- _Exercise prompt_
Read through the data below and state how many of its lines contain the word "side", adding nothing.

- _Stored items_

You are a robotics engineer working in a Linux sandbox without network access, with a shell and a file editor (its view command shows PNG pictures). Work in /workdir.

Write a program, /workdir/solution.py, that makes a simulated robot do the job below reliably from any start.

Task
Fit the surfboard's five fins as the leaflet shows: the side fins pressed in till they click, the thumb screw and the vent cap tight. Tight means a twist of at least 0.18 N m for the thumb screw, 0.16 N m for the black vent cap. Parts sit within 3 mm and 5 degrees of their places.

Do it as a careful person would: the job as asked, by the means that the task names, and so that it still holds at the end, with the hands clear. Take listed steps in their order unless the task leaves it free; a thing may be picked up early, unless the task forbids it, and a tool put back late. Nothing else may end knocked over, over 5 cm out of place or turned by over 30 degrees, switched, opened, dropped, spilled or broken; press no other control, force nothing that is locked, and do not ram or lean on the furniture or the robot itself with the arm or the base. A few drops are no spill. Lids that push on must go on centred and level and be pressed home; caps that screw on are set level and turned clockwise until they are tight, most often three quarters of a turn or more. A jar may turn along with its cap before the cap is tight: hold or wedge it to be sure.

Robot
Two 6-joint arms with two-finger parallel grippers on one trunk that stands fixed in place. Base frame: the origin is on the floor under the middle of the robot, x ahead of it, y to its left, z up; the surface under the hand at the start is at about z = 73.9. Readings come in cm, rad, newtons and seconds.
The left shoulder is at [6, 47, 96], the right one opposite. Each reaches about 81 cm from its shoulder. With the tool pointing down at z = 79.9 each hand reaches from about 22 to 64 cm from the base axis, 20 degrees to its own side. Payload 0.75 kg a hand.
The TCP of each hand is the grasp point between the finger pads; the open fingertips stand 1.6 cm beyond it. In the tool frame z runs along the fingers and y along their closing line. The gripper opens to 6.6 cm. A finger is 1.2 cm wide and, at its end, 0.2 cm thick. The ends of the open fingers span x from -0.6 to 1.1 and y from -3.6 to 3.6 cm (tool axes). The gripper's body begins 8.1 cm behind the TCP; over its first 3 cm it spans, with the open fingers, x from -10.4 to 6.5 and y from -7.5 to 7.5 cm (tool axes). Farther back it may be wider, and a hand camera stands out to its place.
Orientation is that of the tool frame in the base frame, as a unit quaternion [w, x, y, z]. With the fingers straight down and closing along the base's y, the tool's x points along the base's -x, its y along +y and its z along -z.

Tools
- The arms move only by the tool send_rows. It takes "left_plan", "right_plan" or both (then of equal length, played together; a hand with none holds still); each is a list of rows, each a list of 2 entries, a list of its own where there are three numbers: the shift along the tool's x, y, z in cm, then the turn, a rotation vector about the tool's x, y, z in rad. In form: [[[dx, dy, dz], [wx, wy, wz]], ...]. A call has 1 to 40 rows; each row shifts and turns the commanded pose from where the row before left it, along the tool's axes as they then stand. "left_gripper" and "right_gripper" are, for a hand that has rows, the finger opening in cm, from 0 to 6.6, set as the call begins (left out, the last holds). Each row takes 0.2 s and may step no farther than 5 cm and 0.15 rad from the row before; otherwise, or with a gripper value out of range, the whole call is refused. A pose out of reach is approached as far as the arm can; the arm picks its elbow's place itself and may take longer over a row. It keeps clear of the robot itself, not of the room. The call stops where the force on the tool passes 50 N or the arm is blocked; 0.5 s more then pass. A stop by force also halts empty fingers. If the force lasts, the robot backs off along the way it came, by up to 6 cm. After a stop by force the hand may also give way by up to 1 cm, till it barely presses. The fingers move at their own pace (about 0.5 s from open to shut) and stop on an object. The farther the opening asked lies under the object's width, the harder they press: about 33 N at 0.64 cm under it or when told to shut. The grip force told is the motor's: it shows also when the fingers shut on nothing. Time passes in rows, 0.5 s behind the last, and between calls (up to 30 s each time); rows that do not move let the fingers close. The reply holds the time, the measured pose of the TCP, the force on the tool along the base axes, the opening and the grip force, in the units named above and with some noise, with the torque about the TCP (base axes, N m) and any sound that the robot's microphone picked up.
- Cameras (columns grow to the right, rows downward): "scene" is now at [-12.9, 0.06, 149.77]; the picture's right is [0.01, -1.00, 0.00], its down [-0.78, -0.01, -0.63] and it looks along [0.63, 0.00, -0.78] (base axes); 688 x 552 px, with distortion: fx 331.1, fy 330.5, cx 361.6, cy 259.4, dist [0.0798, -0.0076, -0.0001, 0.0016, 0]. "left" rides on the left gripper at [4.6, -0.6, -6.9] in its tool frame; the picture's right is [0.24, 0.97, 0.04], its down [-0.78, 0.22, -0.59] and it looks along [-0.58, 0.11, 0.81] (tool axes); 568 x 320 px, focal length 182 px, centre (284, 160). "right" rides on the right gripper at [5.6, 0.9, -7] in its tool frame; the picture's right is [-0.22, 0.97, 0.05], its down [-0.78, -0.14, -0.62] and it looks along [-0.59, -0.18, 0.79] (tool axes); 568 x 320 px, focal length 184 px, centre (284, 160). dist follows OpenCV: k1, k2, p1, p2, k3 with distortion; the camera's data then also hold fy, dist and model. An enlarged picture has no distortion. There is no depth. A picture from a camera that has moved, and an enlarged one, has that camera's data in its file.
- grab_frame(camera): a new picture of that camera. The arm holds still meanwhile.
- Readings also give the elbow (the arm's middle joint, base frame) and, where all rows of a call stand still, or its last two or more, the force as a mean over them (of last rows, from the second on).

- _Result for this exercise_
2